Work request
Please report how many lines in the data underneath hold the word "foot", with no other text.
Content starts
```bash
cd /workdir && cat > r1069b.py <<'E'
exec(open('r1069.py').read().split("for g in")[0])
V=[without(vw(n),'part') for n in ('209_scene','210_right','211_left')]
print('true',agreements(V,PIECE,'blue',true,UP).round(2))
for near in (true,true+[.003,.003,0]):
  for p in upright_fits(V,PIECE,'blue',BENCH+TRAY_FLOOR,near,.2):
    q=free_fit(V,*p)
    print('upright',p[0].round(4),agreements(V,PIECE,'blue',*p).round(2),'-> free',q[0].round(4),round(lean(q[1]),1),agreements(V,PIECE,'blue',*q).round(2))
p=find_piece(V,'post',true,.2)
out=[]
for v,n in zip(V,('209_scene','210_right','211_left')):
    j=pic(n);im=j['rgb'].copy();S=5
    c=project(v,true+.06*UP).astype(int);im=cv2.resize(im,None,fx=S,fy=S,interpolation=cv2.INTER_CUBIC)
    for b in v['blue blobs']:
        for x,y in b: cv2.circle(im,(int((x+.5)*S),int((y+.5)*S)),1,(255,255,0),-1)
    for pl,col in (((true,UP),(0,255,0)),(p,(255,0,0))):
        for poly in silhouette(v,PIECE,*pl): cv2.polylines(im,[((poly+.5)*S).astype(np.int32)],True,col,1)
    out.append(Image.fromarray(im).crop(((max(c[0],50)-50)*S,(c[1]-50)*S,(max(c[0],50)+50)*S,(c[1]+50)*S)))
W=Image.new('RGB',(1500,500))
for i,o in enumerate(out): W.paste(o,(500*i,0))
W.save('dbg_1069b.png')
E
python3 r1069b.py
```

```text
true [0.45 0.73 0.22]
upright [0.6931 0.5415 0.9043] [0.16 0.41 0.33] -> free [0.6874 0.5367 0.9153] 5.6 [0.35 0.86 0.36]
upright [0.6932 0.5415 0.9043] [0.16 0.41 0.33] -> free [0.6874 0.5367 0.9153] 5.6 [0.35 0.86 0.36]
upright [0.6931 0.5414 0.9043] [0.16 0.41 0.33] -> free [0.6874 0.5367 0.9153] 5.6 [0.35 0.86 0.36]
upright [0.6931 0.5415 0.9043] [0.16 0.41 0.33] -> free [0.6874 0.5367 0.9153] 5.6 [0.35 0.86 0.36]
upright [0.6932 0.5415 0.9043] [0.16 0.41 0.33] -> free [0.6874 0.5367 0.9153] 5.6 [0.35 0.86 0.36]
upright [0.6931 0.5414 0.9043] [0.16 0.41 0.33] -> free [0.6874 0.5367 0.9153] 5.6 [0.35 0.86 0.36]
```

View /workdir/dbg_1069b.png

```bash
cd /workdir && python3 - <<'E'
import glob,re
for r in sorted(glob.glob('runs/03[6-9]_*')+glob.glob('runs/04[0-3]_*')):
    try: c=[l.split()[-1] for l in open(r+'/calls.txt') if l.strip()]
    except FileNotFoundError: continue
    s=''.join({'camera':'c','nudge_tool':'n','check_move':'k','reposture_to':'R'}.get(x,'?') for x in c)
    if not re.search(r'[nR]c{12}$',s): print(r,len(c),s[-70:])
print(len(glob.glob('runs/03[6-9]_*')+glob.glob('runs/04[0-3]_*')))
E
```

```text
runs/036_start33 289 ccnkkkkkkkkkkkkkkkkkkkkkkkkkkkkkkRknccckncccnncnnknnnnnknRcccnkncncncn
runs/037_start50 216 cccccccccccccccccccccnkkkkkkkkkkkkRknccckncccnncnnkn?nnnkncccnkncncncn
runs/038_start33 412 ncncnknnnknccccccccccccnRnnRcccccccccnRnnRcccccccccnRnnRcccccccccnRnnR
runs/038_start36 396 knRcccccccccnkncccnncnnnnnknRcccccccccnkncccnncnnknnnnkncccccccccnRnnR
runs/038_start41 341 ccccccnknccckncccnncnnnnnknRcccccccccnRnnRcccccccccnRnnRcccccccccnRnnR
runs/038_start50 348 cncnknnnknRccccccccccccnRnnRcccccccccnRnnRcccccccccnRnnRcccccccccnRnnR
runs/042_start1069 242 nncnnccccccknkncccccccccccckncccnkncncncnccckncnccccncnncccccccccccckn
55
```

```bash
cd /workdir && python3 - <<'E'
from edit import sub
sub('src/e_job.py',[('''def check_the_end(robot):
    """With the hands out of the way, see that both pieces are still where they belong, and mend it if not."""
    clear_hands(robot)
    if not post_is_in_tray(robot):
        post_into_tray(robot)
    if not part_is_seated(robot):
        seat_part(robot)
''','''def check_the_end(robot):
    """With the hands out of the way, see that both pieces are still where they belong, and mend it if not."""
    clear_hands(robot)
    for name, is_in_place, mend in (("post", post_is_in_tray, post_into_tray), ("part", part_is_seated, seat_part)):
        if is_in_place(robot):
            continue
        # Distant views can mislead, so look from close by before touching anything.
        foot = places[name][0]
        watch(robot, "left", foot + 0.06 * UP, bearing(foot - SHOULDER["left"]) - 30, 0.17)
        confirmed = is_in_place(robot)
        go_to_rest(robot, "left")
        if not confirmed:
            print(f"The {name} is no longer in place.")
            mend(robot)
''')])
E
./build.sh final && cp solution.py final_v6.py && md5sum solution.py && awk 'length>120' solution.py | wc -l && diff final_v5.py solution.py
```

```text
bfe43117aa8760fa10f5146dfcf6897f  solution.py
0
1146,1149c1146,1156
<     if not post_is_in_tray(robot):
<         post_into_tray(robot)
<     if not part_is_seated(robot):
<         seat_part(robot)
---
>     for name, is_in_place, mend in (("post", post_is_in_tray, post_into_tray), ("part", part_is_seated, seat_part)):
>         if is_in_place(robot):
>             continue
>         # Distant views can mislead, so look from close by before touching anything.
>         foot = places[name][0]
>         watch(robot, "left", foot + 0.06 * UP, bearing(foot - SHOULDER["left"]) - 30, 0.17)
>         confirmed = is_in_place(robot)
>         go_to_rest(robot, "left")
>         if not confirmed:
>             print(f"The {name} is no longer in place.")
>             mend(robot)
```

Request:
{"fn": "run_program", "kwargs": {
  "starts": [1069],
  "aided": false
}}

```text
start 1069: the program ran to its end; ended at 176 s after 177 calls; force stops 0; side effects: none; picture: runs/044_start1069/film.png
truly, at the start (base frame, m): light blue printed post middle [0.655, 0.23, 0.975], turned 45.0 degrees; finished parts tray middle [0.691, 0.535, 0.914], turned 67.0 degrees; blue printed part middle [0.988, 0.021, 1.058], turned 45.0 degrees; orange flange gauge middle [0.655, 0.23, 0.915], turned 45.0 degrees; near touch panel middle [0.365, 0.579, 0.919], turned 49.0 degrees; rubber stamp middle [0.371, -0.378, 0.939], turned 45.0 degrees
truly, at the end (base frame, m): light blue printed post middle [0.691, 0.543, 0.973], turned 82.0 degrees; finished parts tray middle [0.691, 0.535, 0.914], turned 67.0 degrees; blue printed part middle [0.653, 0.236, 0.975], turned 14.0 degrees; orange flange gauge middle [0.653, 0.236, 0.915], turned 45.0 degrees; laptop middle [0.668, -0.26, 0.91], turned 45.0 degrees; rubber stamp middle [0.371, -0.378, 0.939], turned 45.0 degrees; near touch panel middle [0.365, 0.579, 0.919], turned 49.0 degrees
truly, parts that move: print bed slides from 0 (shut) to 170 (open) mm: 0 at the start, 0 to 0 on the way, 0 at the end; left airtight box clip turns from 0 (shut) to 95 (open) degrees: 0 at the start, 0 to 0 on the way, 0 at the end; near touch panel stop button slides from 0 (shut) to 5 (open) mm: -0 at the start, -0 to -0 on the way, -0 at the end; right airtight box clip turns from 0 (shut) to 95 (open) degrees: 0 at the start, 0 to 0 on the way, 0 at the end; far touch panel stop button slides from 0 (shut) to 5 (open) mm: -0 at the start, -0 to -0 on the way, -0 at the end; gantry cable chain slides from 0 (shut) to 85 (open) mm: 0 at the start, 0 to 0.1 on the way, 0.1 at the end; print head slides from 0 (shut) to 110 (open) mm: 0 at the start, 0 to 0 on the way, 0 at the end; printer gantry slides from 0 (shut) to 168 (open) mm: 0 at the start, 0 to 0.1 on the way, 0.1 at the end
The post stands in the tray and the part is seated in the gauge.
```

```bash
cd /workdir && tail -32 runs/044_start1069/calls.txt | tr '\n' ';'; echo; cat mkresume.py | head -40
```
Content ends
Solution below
4